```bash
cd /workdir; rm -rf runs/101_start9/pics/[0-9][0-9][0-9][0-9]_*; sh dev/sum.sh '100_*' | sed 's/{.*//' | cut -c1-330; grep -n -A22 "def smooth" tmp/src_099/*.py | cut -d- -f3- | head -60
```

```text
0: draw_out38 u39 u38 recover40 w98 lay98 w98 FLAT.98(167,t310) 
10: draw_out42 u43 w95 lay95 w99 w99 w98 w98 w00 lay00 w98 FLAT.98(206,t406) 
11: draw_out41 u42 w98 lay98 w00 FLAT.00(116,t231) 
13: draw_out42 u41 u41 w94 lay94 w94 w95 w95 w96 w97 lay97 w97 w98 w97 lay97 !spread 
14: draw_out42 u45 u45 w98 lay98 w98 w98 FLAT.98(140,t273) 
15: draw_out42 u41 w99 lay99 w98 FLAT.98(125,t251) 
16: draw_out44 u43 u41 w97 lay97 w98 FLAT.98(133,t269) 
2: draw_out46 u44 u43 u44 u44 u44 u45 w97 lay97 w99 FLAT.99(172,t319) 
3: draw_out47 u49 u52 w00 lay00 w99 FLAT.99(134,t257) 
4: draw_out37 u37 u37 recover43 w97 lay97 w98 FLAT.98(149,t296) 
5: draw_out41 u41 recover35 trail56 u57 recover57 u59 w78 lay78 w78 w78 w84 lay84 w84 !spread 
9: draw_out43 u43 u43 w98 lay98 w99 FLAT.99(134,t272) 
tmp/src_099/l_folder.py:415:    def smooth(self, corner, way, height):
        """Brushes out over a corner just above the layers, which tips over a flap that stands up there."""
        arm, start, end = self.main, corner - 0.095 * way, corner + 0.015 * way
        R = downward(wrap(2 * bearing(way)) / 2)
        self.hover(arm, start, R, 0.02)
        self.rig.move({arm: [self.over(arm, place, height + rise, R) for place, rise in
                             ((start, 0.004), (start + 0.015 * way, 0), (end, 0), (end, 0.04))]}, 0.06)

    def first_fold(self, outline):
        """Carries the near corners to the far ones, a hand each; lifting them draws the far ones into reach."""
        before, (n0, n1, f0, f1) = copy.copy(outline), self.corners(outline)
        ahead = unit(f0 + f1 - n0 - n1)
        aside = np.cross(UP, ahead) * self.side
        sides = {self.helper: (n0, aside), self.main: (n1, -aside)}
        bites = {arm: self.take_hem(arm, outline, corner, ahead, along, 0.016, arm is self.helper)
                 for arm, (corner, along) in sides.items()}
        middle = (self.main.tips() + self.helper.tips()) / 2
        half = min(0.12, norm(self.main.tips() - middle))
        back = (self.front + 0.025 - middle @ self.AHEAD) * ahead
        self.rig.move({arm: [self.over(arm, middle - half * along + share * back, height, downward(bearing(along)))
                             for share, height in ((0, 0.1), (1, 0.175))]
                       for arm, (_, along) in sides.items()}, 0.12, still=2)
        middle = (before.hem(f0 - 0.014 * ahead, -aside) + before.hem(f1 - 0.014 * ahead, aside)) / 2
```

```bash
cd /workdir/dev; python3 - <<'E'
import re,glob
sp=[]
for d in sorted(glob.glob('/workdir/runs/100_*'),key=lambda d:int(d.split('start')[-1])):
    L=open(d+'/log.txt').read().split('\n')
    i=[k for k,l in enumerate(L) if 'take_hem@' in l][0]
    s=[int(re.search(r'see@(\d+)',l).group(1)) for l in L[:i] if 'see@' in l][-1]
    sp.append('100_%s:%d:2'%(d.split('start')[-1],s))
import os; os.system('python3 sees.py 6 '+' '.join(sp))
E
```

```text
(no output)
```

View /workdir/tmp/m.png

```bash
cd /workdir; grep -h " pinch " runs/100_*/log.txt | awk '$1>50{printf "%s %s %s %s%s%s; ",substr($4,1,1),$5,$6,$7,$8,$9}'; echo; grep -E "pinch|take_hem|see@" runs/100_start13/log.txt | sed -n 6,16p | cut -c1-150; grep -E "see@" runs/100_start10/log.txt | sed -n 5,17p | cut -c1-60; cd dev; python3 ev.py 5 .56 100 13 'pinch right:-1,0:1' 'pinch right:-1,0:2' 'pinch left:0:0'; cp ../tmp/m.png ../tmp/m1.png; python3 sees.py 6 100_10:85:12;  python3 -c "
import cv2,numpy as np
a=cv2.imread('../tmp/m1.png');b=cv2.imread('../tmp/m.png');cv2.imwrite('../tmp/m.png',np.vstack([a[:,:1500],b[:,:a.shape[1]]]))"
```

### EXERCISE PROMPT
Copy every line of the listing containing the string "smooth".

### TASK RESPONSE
cd /workdir; rm -rf runs/101_start9/pics/[0-9][0-9][0-9][0-9]_*; sh dev/sum.sh '100_*' | sed 's/{.*//' | cut -c1-330; grep -n -A22 "def smooth" tmp/src_099/*.py | cut -d- -f3- | head -60
tmp/src_099/l_folder.py:415:    def smooth(self, corner, way, height):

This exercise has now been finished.